Why did Attica happen? What were prison conditions like in 1971?
Attica was about wants and needs. Attica was a lot about class and a lot 
about race. Let me give you an example. The 4th of July was a big day; the 
corrections officers opened up the four prison yards. Well, corrections had 
a "black ice time" and "white ice time." That meant that corrections called 
the white inmates to get ice for their Kool-Aid or their drinks, then 
they'd call the blacks. It wasn't just, "Alright, ice time!" Corrections 
had that kind of separation. The football teams had separation. The jobs, 
there was separation. Basically, the white inmates had the white-collar 
jobs: working in the package room, around the warden or assistant warden. 
The labor part of prison was basically for minority people in 1971. Then if 
corrections saw four or five blacks standing around talking, they'd make 
you bust up. But if it was four or five whites, corrections didn't say 
nothing to them. Basically, 80 to 90 percent of the people in Attica State 
Prison were, and are, coming out of the New York City area. You put that 
urban attitude and class of people with corrections officers and their 
upstate rural attitudes, class, and behavior, and you automatically create 
a conflict.

During Attica's four-day takeover, you were named chief of security. At the 
start, you were apolitical. What changed you?
There was a lot of change. Corrections brought in big-time educational 
programs and started going up on wages. Corrections started letting more 
religious practices into prison and started conjugal visits. You might have 
a little more time out of your cell, where you can breathe better. Even the 
medical things started changing.

But that's not enough to create a different value system and outlook in 
life. You need to address the human behavior thing, how you react and 
interact as a human being. You're not going to accomplish that if the 
corrections officers don't have any of that themselves, if all they do is 
look down on you with no humane concern and call you some form of an 
animal. So you can't have all the programs for the inmates and not have any 
kind of training for the keeper.

Society is so aggravated with crime and the punishment of crime, they don't 
see the revolving door. A person goes in, and he or she is going to come 
out. Something in between that has to be put in place. Rehabilitation and 
reform have to become a force, because prison doesn't know what to do. All 
they know is how to turn the key and lock the door. You have to do 
meaningful things while you're there: job training, rehabilitation, heavy 
drug treatment, broad educational programs. The average person who goes 
there doesn't have a high school diploma. It should be mandatory to get a 
high school diploma. If someone goes there and does drugs or some kind of 
addiction, it should be mandatory that they get into a program. It should 
be mandatory that when they come out that they continue the program. The 
court has got to set guidelines for this when it is issuing the sentence. 
If you had parole officers who really acted as helpers, instead of sitting 
around and just telling you to look for a job, that would help. They have 
work relief programs, but if you take someone from the city who's in Attica 
and let them out for work relief, they don't know anybody upstate. Their 
family's down here, and they're the folks who might help them get set up 
and start life again, maybe talk to someone about giving them a job. They 
should send those people to a downstate facility for work relief.

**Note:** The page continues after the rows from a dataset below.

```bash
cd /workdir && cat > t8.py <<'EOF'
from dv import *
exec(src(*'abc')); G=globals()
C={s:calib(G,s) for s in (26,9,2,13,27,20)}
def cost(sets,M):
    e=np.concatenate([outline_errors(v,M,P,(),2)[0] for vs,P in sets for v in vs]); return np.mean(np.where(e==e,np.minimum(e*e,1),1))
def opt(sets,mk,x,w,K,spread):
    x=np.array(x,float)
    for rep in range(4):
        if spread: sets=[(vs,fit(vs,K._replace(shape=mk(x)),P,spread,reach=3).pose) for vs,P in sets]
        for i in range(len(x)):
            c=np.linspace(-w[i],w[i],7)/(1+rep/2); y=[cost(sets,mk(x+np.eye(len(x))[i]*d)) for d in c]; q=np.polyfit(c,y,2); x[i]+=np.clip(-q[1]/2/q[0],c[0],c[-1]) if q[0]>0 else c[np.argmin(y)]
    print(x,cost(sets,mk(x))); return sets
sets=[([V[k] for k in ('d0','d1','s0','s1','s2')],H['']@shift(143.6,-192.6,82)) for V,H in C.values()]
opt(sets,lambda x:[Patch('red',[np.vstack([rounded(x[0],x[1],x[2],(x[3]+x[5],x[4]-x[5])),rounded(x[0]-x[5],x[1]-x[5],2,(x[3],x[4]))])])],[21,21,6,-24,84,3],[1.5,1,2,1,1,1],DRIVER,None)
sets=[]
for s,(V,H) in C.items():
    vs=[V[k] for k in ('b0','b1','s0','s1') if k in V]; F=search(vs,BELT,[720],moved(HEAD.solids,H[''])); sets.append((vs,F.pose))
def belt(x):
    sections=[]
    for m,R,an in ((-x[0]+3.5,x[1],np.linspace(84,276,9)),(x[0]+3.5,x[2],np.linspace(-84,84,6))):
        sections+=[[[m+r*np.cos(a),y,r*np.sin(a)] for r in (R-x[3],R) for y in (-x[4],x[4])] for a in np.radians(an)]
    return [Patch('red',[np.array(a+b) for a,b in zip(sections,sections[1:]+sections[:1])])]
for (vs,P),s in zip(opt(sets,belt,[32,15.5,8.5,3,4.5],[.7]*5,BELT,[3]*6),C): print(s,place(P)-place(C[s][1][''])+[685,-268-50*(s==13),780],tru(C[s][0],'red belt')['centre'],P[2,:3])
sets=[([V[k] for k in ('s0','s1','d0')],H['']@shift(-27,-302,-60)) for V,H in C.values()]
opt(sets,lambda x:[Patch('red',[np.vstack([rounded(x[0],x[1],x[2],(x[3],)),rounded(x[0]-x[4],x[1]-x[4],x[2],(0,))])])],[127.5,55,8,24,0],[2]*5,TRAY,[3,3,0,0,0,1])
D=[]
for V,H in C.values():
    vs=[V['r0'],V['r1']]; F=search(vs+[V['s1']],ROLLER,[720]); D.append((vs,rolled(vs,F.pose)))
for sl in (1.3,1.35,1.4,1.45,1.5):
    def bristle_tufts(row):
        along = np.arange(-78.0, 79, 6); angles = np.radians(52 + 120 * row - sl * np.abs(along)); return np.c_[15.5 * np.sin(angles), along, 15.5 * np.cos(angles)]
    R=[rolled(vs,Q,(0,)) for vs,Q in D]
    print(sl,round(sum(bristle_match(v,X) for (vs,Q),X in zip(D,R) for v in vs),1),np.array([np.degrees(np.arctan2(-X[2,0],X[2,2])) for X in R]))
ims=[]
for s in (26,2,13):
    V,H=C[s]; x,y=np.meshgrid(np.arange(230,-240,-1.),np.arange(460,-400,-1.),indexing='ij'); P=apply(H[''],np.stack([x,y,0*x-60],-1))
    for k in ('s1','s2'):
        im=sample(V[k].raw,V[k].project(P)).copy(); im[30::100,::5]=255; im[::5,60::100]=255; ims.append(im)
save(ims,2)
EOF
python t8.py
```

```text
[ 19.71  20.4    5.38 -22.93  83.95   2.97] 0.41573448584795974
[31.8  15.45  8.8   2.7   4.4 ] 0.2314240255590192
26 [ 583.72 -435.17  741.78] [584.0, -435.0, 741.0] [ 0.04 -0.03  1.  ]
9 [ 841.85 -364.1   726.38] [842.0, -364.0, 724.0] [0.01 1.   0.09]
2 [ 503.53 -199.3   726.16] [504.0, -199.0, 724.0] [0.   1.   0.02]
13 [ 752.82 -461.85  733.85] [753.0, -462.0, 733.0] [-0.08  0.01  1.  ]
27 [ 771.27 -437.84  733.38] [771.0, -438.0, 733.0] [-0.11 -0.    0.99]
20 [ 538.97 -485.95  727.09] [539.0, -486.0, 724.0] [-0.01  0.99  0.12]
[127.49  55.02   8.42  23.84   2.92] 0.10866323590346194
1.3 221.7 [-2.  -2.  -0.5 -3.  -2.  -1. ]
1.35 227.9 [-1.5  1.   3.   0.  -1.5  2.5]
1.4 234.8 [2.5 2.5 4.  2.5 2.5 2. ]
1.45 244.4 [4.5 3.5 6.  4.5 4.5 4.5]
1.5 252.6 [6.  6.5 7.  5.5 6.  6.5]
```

A lot of the reforms are gone now. There are no educational programs 
anymore, no life skill programs, or training for jobs. The Governor stopped 
all of those programs about a year ago. Cut backs. They figure it's better 
to have more prisons than more educational programs. You had 15 state 
prisons then, now you have 70 or 80 [in New York]. And they're still 
building. A lot of them have double bunks, and they have young kids in 
state prison with adults. That's a big problem.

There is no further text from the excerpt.